Don't Let Go (Dark Nights #2)

Permanent. A very scary word to a woman in my position. Permanent damage would mean he never planned to send me back. It was a death sentence.

I squirmed again, wishing I didn’t have to pee so badly at such a dire moment. It was very distracting. They don’t explain that part in all the dramatic climaxes in plays. When the Phantom of the Opera kidnaps Christine and ties her up, they don’t show how she used the facilities or when. An oversight, surely, because now that I was here, these struck me as vital plot points.

I must have dozed off, but finally, a sound pierced my hungry, painful fog. A creak. Like the door, but even that sounded different. The steps inside, different.

What if it was someone else?

There was silence, but I felt him watching me. I felt more acute fear in that moment than I had the entire time. Realizing I could get left behind. Having no idea who was looking at me.

Hesitant fingers pulled at the knotting behind my back. My fingers were released, and a thousand needles shot through them. He undid all the rope, at my ankles and beneath my breasts. The numbness turned to a raging fire of pain, and I whimpered. His hands went to my arms, no longer unsure. He massaged my muscles…

And I realized I was free.

No restraints held me down. Even he wasn’t holding me down, just touching me. Caressing me. Had I heard the door actually close? I wasn’t sure.

I lay still, but not too still. It was important not to project. Keep breathing. Don’t move.

“Please,” I murmured.

He stopped.

I didn’t have to pretend my throat was dry. My lips were chapped. “Water,” I whispered.

The bed moved as he stood up. It had to be a trap, but I heard his footsteps move away. It had to be a trick, but the faucet squeaked and water rushed. It was too good to be true, but I believed in it anyway. I rushed up, ignoring the fiery pain in my limbs, tilting sideways as the blood rushed to my head. There was no way it should have worked, but it did.

The room came to me in flashes of light. An open-air unfinished space with metal rafters. A raw wooden floor. Neatly organized implements in the corner. A triangle of light spilling out from the bathroom. Only seconds to get there.

Then I was standing in front of the bathroom, yanking the door shut. For a split second, we were face to face. I stared into startled brown eyes. What I saw there was soulless and cruel, like looking in the mirror. I imagined hurting him. Killing him. I imagined he was my father, and I finally paid him back for what he did to me.

But I’d never had a taste for violence, not really.

I slammed the door shut and shoved the bench underneath it. This bench I had been draped over when he spanked me and fucked me with a dildo. That was the lock to bind him.

The door shuddered as he rammed into it from the other side. He didn’t bother yelling for me to undo it. He was smart enough to know better than that.

Something about the situation was off. It was too easy.

Too simple.

Not what I wanted at all.

But I did what every good little captive girl should want to do. I walked out of there in my bare feet with a soft white sheet draped around my naked body, my clothes and confidence long gone. I found a payphone and called 911. I fell asleep curled up beside a Dumpster before help arrived.





CHAPTER TWELVE


For three days I’d woken up on a soft bed that smelled faintly of roses. Not the sickly sweet scent that got passed off as roses in perfumes, but the real earthy smell of rose petals wafting from cotton sheets. But now a sharp chemical tang burned my nostrils. That was the first thing I noticed, with my eyes closed, my mind still sluggish and half-asleep.

The second thing I noticed was the constant drone of noise. No expectant silence. No lilting strains of La Bohème. Instead, machinery beeped and voices sounded muffled in the distance. This bed was hard, the sheet rough and paper-thin between my fingers. I opened my eyes, then immediately shut them. The air felt like sandpaper against the surface of my eyes. An irrepressible groan of pain emanated from my chest.

“Shhh,” came a voice from my side. “Take it easy.”

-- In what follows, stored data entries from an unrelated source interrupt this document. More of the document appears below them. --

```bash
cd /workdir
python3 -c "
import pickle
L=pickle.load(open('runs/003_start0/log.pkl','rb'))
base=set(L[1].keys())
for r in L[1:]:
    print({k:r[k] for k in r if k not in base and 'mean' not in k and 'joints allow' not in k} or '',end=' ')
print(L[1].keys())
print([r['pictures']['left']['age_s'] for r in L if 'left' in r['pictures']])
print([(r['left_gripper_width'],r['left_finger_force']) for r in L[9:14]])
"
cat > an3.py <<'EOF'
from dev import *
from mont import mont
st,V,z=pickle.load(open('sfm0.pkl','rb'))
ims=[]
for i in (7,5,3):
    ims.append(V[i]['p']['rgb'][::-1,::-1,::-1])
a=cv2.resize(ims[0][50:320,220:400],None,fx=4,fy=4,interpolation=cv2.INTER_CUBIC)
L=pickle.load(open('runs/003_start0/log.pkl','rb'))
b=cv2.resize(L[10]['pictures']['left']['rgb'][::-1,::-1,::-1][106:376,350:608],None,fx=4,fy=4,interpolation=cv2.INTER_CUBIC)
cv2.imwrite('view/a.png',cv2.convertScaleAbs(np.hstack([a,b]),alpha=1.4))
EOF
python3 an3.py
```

For a moment, panic beat in my chest. Was it him? Was I still his captive? And if so, I must have done something wrong to end up here instead.

This was punishment.

He’d taken away my only luxuries, the soft bed, his tender touch.

He would hurt me now, he would…

“Samantha.” Sharper now. My name spoken in a command pulled me back. And I recognized him.

“Hennessey.”

“That’s right. You’re okay now. Just rest and take it easy. You don’t have to get up right now. You don’t have to do anything.”